Entry-to-Canada-With-A-Misdemeanor

A misdemeanor arrest or conviction may make a U.S. citizen citizen inadmissible to Canada. Entry to Canada with a misdemeanor is however possible provided the crime is considered relatively minor. The severity of the crime is judged based on the corresponding punishment in the Canadian judicial system and not the American system. A good example of this is a DUI charge. In the United States a DUI (impaired driving, DWI) a relatively minor crime and considered a misdemeanor in many jurisdictions. Canada on the other hand, considers driving under the influence alcohol or other substances that impair the ability to drive very seriously. In fact, a DUI conviction in Canada carries a maximum sentence of up to 10 years.

How Do I Know If I’m Eligible to Enter Canada With A Misdemeanor?

A single non-violent misdemeanor with no other charges that has had a sufficient amount of time pass may be eligible for what is called “deemed rehabilitation”. You will have had to complete any required court orders and pay any restitution or fines as per sentencing.

Simple assault requires an application for either a temporary resident permit od criminal rehabilitation.

Entry to Canada With Multiple Misdemeanors or Felony Convictions

Generally speaking, felonies are an equivalent to an indictable offence in Canada and considered a serious crime. No amount of time going to makes a person eligible for deemed rehabilitation. Special permission to enter Canada will be required. This takes the form of 1 of 2 options. You can apply for either a Canada Temporary Resident Permit (TRP) or Criminal Rehabilitation.

Temporary Resident Permit (TRP)

A  Temporary Resident Permit allows individuals with serious misdemeanors, multiple misdemeanors, and even felony convictions enter Canada for a fixed period of time.
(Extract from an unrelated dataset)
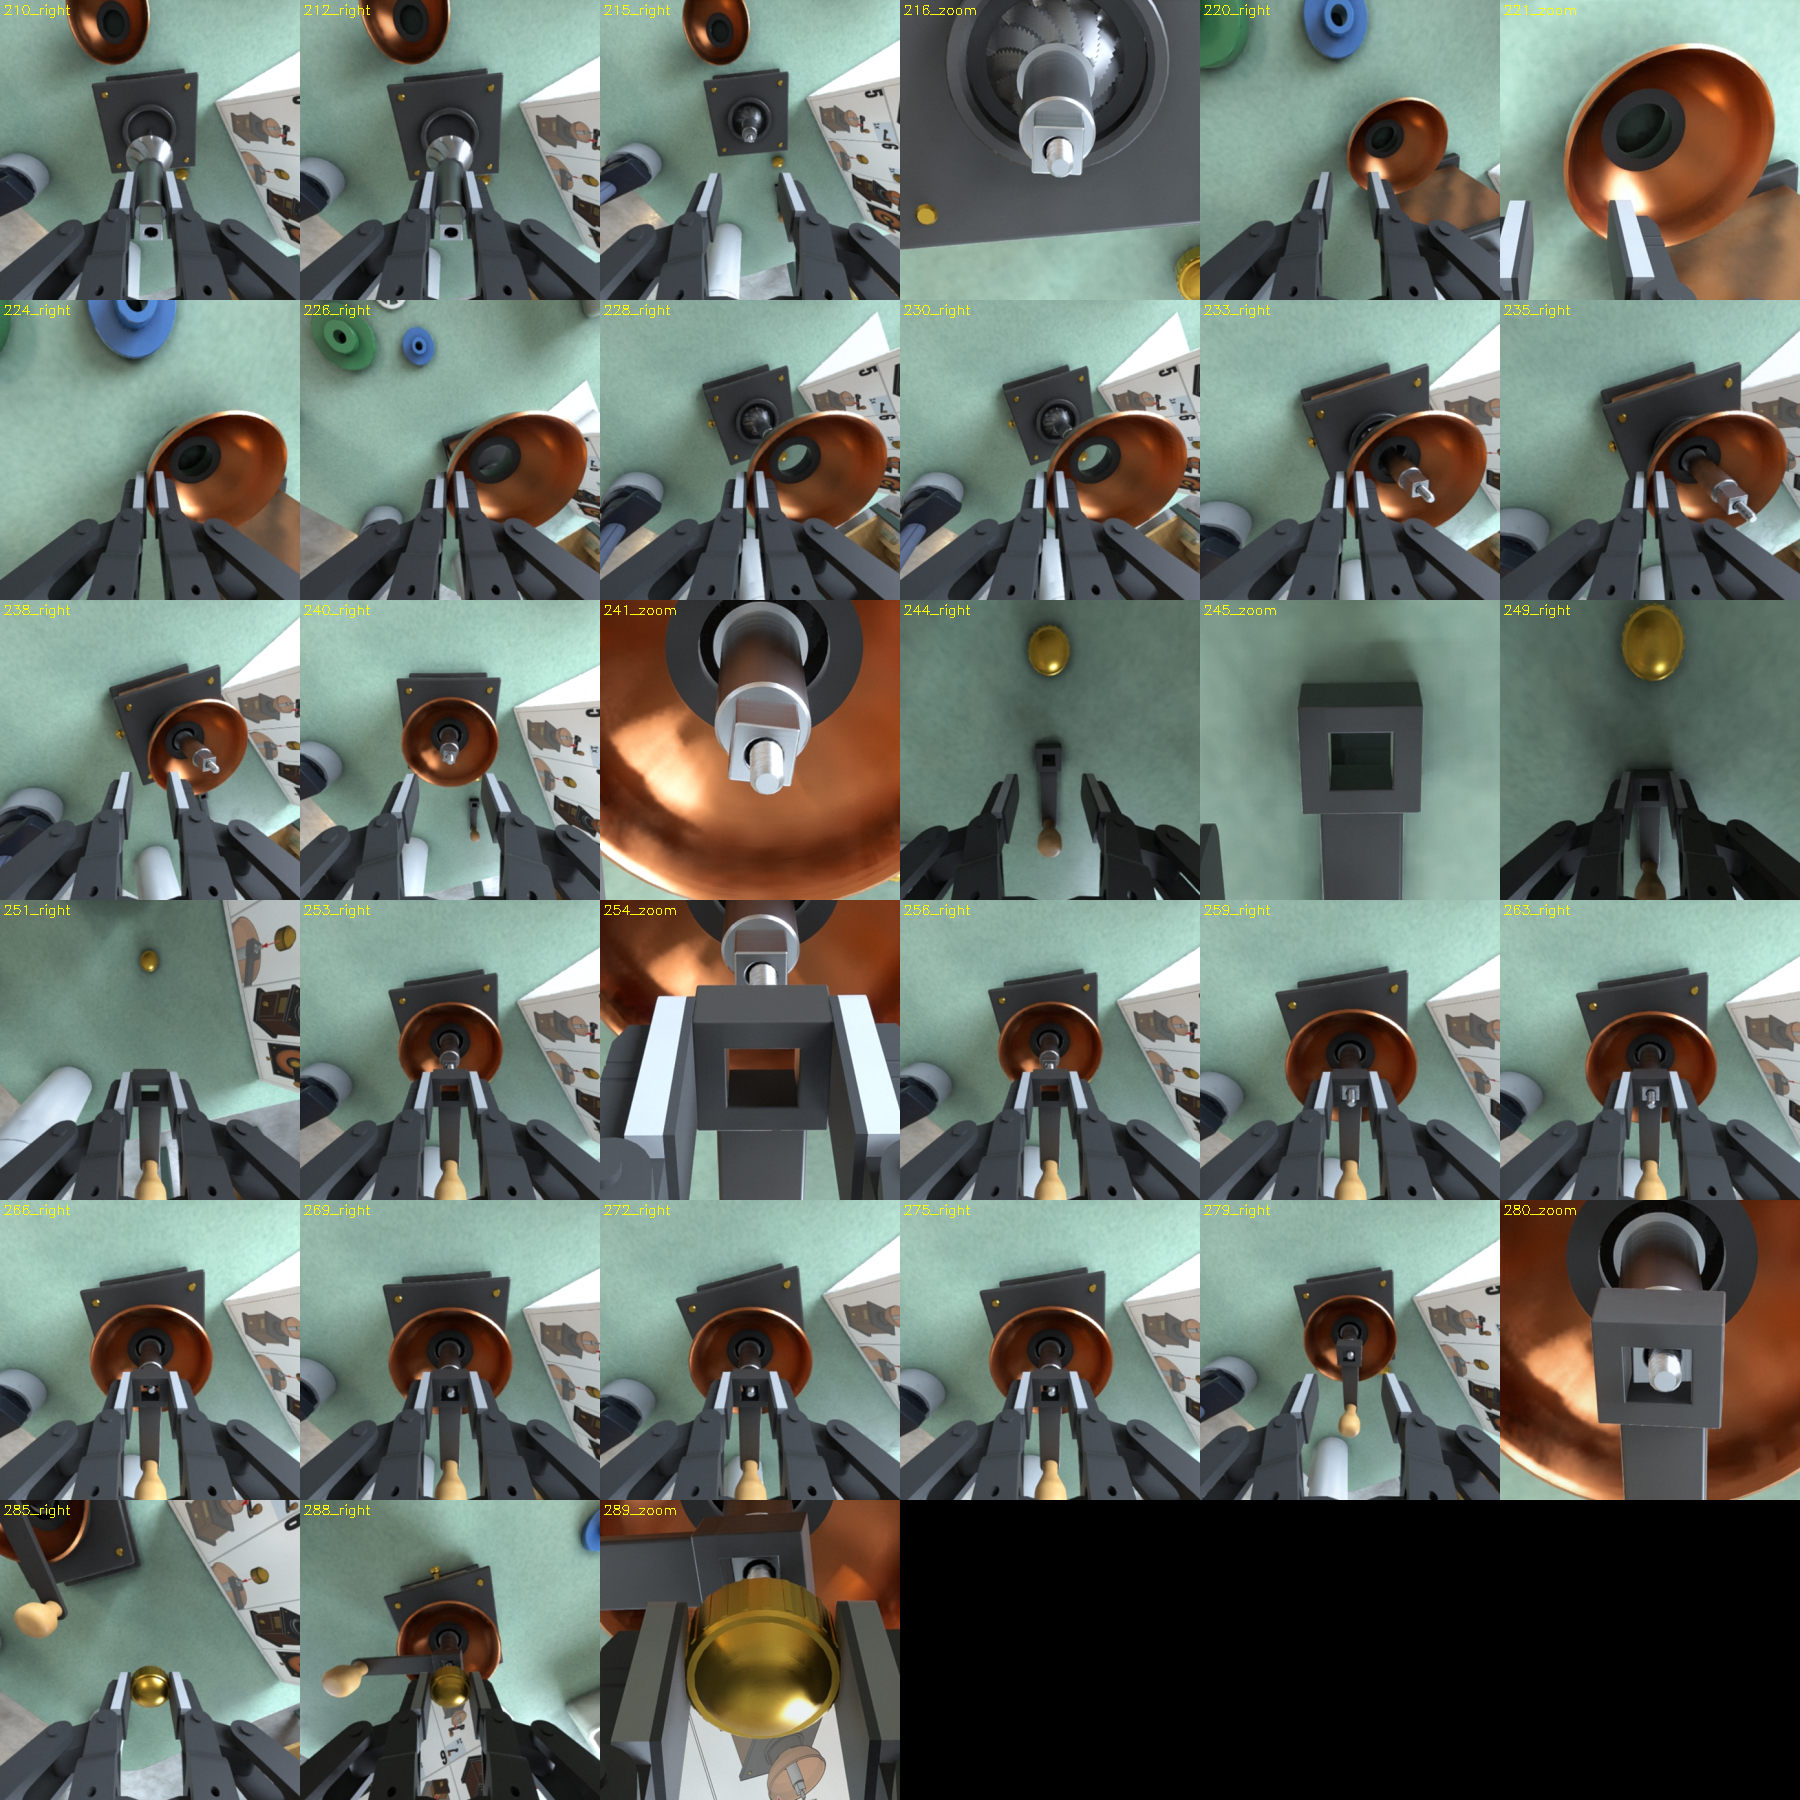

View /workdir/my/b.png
Generally speaking, a Temporary Resident Permit is issued for a period of one year but can be issued for up to three years. In emergency situations they can be issued quite quickly. More often there is a waiting period of XX months.

Criminal Rehabilitation

Criminal Rehabilitation is permanent permission to cross the Canadian border despite having misdemeanor convictions. Application for criminal Rehabilitation can take up to 12 months.

Free Admissibility Consultations

We recognize that every case is unique and it’s best to have a professional review your situation. Simply call Mitch at 1-800-438-7020 or use the online form on this page.

16 thoughts on “Can You Enter Canada with a Misdemeanor?

  1. Adam Peterson says:

    Hello,
    I have a misdemeanor assault charge on my record from 2009 and was wondering if I would be allowed to enter Canada on a work trip/retreat happening in October.
    Thank you in advance!

  2. I have several misdemeanor charges1 gross misdemeanor charge, currently on probation and out on bail. Can I travel to Canada

  3. My mom doesn’t have an email so I’m asking on her behalf. She has a disorderly conduct misdemeanor from 2015 but participated in a diversion program and doesn’t have any fees or anything. Can she enter?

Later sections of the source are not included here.